When Apple introduced its first fingerprint reader-equipped iPhone in 2013, scholars speculated that the Fifth Amendment may not apply to fingerprints. Indeed, just a year later, a Virginia judge ruled that police could force a person to unlock his own iPhone with his fingerprint. And this February, a federal judge in Los Angeles signed a search warrant that compelled a 29-year-old woman to do the same.
But these decisions don’t necessarily mean the debate over the Fifth Amendment and fingerprint readers is all wrapped up, says Al Gidari, a technology lawyer and the director of privacy at Stanford University’s Center for Internet and Society.
Gidari disagrees with the judges who signed warrants for fingerprint unlocks. The Supreme Court has determined that the Fifth Amendment applies only to “testimonial communication that is incriminating.” Gidari says that even though a fingerprint on its own isn’t covered by the Fifth Amendment, the act of unlocking a device with a fingerprint falls into the special protected category.
“When you put your fingerprint on the phone, you’re actually communicating something,” Gidari said. “You’re saying, ‘Hi, it’s me. Please open up.’”
The same should hold true for any other biometric authentication, Gidari said, whether it’s a physical feature like an iris pattern, a unique characteristic like a speech pattern, or a behavioral trait like a typing or clicking pattern. Any action or characteristic that’s programmed to unlock a phone becomes a way of communicating and should be protected, he said.

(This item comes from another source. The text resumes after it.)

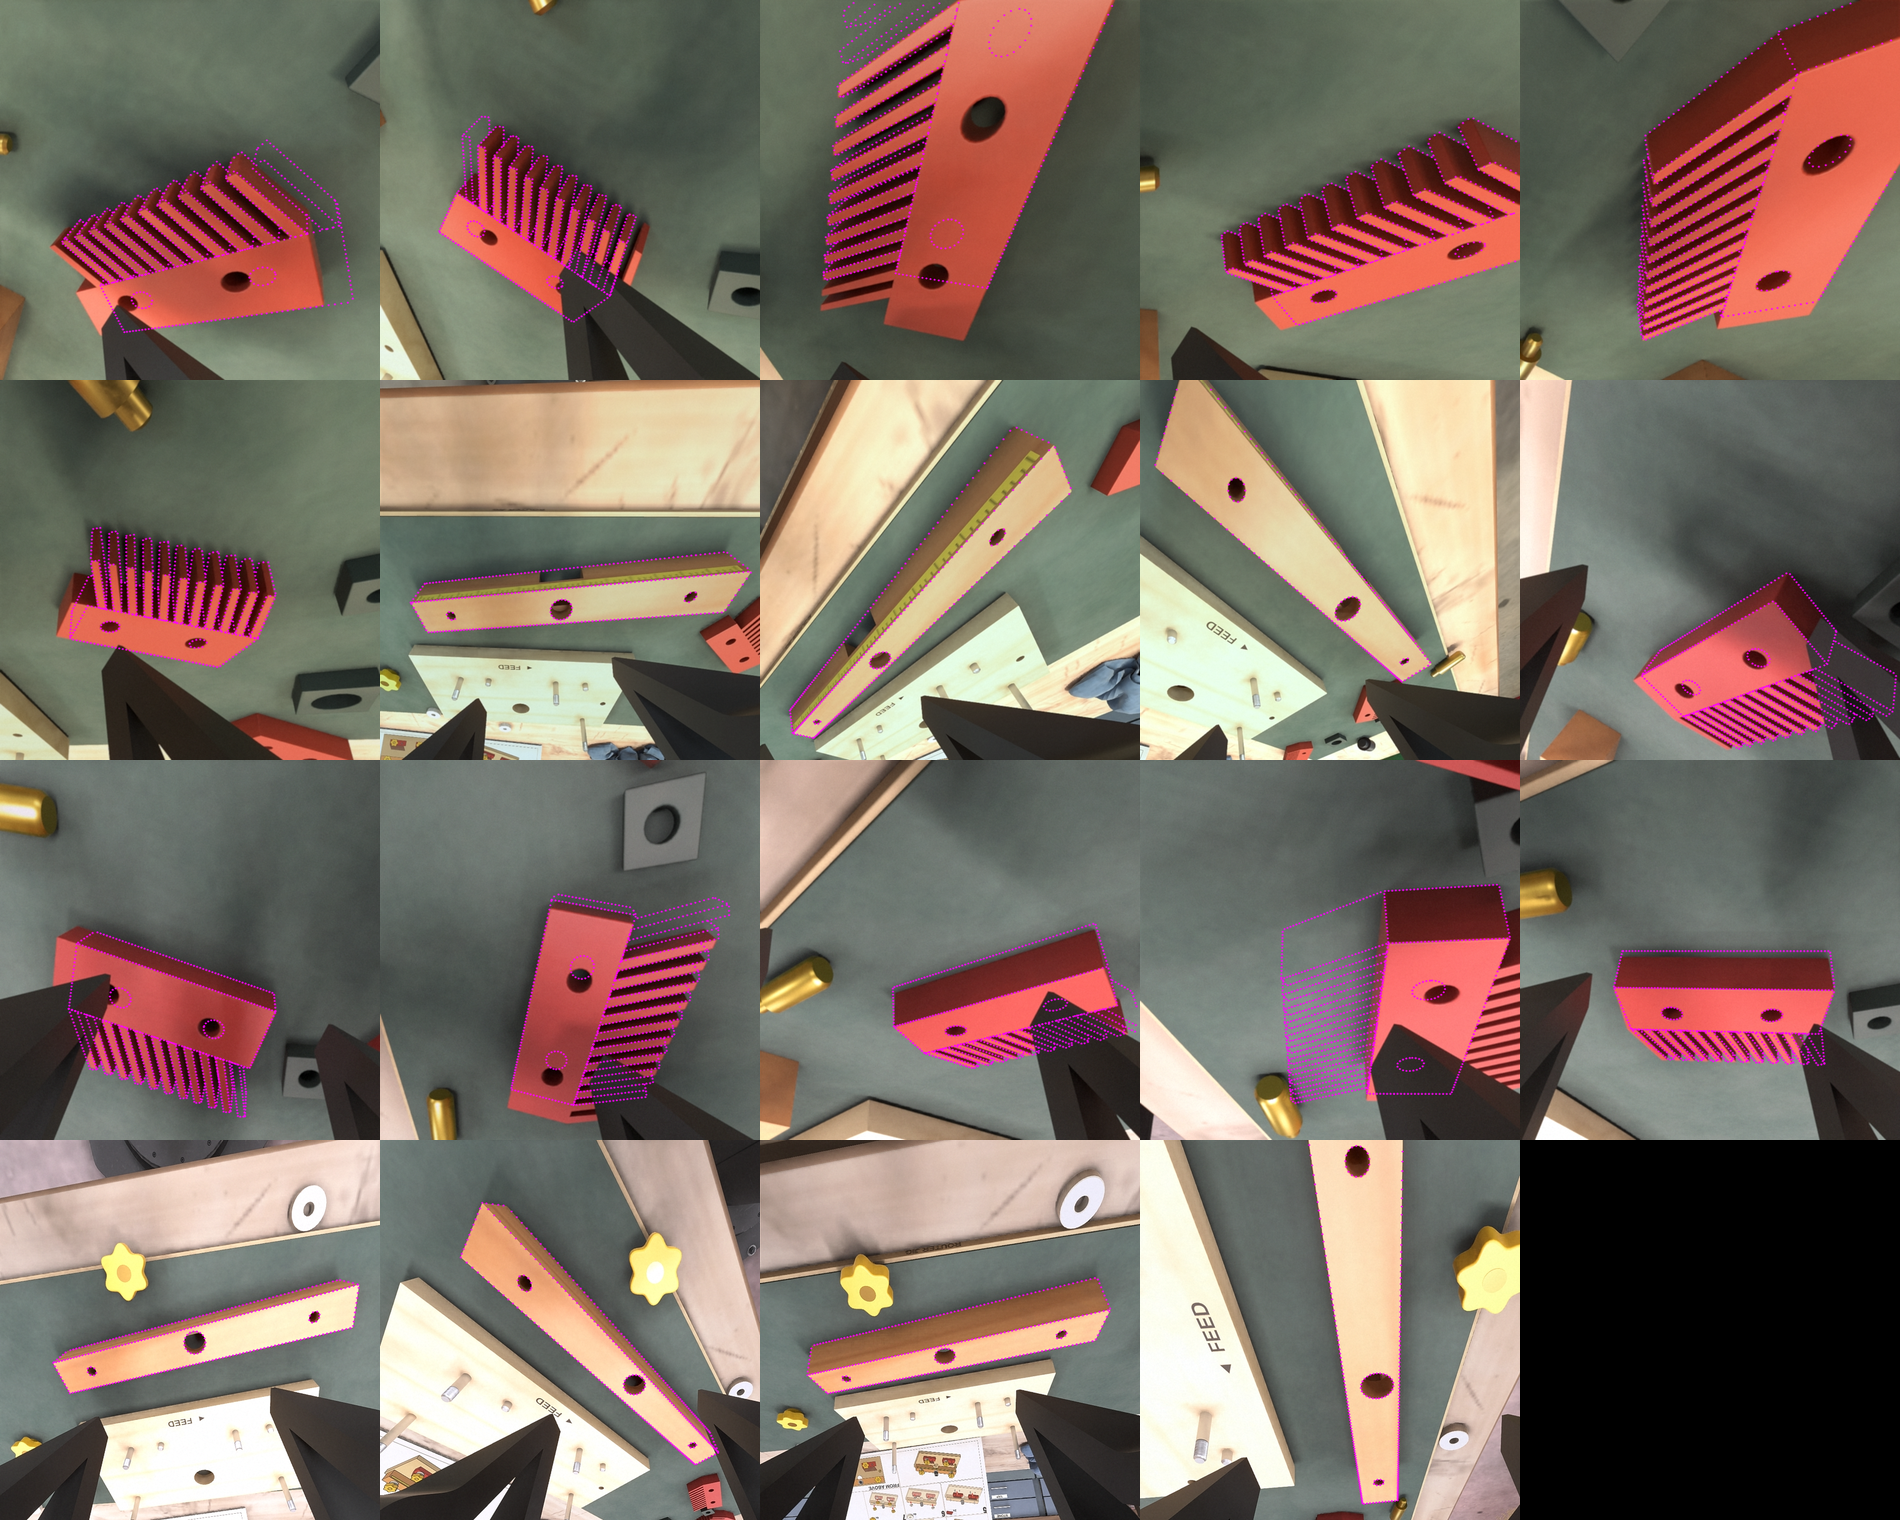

But Orin Kerr, a former computer-crime lawyer for the Justice Department who’s now a law professor at George Washington University, says written passwords and physical authentication are fundamentally different. “Unlocking devices through biometric systems generally won’t raise Fifth Amendment issues,” Kerr wrote in an email.
As biometrically secured devices continue to spread, more and more judges will have to decide how the law should treat the new technology. It will likely take some time to reach a universal standard.
For now, however, biometric security tends to use traditional passwords as a backstop: A fingerprint-secured iPhone will ask for a passcode after being restarted, or after 48 hours of inactivity. That’s why the federal judge in Los Angeles had to act quickly when she was presented with a search warrant this February. (She signed it less than an hour after receiving it.)
Behavioral biometrics are even more complex. Google’s prototype constantly evaluates users’ actions and compares them against established patterns to assign an ever-changing trust score. If the device is being used in a familiar way, a high trust score will allow the device to remain unlocked. If, however, a user is clicking or tapping around in an unusual way, the trust score will fall and the device may ask for a password.